'Samenhang tussen trauma en persoonlijkheidsproblemen is een uitdaging voor de ggz'
Interview met Martijn Stöfsel
Martijn Stöfsel is als klinisch psycholoog/psychotraumatherapeut werkzaam in zijn eigen praktijk. Hij is van mening dat persoonlijkheidsproblemen voortvloeien uit coping met vroegkinderlijk trauma. Bij de behandeling zou daarom zowel aandacht aan de huidige problemen als aan traumaverwerking besteed moeten worden.
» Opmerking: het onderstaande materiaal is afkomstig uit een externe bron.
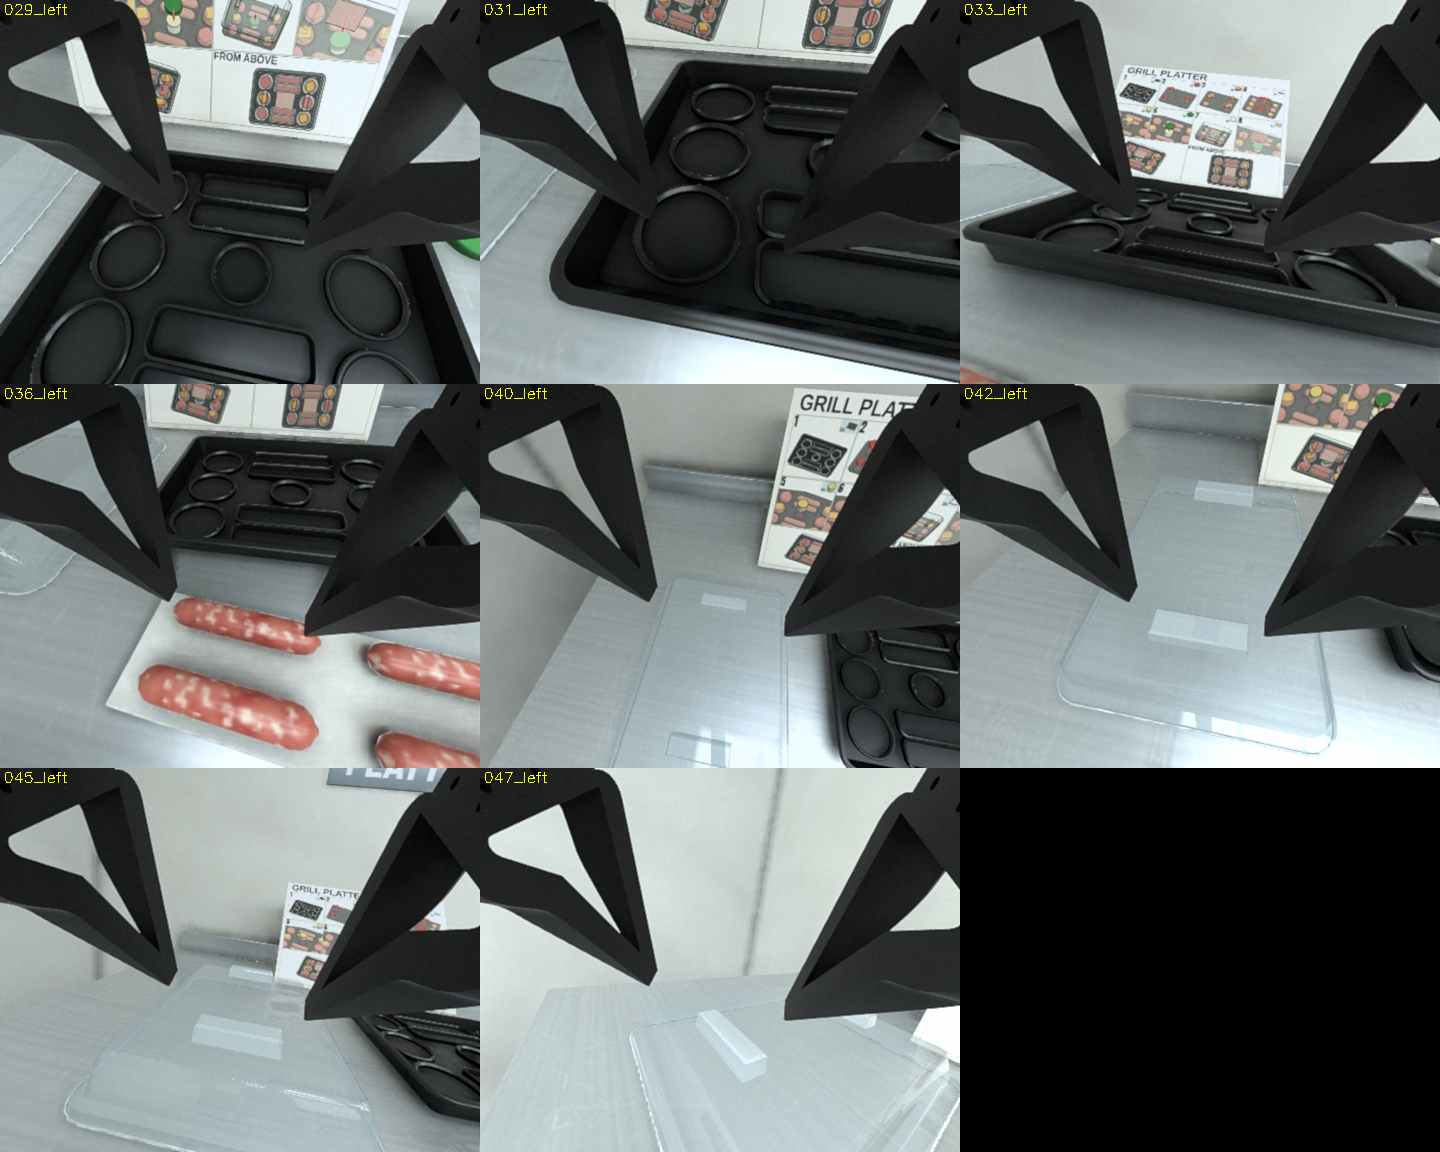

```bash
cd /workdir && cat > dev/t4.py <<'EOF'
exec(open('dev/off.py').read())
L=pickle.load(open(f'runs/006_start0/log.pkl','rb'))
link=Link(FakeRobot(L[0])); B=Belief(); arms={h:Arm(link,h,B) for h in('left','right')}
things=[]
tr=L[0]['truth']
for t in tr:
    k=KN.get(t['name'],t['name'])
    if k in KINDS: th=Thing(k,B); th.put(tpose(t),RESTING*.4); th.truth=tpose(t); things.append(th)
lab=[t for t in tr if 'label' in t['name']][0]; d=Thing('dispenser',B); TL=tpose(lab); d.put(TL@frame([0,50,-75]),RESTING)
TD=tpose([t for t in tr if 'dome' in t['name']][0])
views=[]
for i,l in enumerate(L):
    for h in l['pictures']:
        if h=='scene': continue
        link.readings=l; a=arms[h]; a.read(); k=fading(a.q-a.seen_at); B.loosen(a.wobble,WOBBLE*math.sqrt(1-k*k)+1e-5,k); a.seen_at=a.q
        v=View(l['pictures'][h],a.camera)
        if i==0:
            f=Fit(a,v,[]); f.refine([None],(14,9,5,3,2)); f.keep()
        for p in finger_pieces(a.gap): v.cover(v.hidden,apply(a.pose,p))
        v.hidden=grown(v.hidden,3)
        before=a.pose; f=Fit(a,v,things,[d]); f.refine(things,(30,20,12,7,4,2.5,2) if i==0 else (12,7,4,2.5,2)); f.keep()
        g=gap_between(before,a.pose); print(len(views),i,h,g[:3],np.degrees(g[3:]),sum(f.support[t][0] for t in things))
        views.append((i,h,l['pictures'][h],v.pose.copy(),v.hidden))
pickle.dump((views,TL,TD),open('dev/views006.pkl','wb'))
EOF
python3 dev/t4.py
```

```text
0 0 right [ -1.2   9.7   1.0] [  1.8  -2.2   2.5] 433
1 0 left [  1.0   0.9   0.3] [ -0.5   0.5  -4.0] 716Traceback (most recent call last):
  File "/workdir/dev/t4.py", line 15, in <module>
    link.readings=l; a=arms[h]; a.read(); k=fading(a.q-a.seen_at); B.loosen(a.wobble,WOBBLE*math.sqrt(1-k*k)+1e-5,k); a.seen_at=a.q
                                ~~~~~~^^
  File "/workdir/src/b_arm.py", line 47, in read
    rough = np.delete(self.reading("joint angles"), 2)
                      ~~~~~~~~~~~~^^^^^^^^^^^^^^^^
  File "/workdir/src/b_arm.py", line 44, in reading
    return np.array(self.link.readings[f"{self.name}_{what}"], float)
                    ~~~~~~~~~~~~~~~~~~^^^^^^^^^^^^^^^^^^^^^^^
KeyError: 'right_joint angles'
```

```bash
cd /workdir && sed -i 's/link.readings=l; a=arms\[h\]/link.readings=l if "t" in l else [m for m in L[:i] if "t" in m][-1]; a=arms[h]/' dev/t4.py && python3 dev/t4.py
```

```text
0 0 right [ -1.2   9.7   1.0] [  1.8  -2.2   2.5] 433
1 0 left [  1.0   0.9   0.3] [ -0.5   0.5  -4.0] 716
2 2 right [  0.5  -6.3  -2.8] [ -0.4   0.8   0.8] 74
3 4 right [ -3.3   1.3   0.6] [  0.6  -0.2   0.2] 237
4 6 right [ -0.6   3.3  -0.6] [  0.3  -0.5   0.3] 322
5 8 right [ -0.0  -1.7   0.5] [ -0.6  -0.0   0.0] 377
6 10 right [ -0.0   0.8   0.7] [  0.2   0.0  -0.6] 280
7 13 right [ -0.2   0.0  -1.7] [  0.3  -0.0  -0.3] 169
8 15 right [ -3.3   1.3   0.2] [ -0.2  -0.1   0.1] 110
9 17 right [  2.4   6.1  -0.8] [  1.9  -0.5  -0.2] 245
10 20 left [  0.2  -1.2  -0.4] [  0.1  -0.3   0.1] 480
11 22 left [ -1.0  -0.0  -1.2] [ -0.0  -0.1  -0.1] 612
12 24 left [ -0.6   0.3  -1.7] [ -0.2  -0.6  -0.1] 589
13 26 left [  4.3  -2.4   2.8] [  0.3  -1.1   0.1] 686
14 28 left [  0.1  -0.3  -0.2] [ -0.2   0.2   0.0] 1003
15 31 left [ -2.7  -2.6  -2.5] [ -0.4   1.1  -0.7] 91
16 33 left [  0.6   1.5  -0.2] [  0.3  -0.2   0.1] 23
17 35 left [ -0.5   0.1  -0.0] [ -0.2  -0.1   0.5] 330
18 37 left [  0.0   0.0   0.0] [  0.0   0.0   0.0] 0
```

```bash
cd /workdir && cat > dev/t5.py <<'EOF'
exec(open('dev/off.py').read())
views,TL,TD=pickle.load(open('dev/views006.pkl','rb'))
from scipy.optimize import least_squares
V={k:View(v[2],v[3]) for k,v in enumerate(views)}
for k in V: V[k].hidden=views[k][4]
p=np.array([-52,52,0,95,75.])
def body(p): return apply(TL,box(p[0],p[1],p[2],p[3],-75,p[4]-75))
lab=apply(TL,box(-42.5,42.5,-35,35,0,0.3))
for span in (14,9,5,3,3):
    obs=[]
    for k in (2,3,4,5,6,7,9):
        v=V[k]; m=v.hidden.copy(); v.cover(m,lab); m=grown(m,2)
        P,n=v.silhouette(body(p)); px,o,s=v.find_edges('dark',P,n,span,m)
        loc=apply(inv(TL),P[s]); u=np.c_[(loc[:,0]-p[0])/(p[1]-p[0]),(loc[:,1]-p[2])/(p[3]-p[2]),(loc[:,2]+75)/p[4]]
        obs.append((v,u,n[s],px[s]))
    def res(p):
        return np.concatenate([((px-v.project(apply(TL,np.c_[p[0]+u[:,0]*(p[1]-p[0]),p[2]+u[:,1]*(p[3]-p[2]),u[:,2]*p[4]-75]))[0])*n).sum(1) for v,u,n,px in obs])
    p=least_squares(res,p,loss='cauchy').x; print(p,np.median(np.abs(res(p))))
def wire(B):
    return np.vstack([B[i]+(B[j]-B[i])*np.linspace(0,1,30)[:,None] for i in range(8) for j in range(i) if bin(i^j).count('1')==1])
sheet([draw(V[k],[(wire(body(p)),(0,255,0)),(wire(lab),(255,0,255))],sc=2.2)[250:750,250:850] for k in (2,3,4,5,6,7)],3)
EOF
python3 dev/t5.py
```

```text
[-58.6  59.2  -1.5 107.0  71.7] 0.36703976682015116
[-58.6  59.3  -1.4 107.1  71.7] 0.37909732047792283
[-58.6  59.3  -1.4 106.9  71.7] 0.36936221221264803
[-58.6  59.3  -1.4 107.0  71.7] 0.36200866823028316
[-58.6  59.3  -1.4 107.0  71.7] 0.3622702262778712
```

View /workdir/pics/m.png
Deze visie beschreef hij samen met Trudy Mooren in het boek ‘Trauma en persoonlijkheidsproblematiek’. Hieruit voortvloeiend biedt hij nu ggz-behandelaren de kans om zich op dit complexe terrein breder te laten scholen met de nieuwe vervolgcursus cognitieve gedragstherapie ‘Trauma en persoonlijkheidsproblematiek’ die hij geeft bij de RINO Groep.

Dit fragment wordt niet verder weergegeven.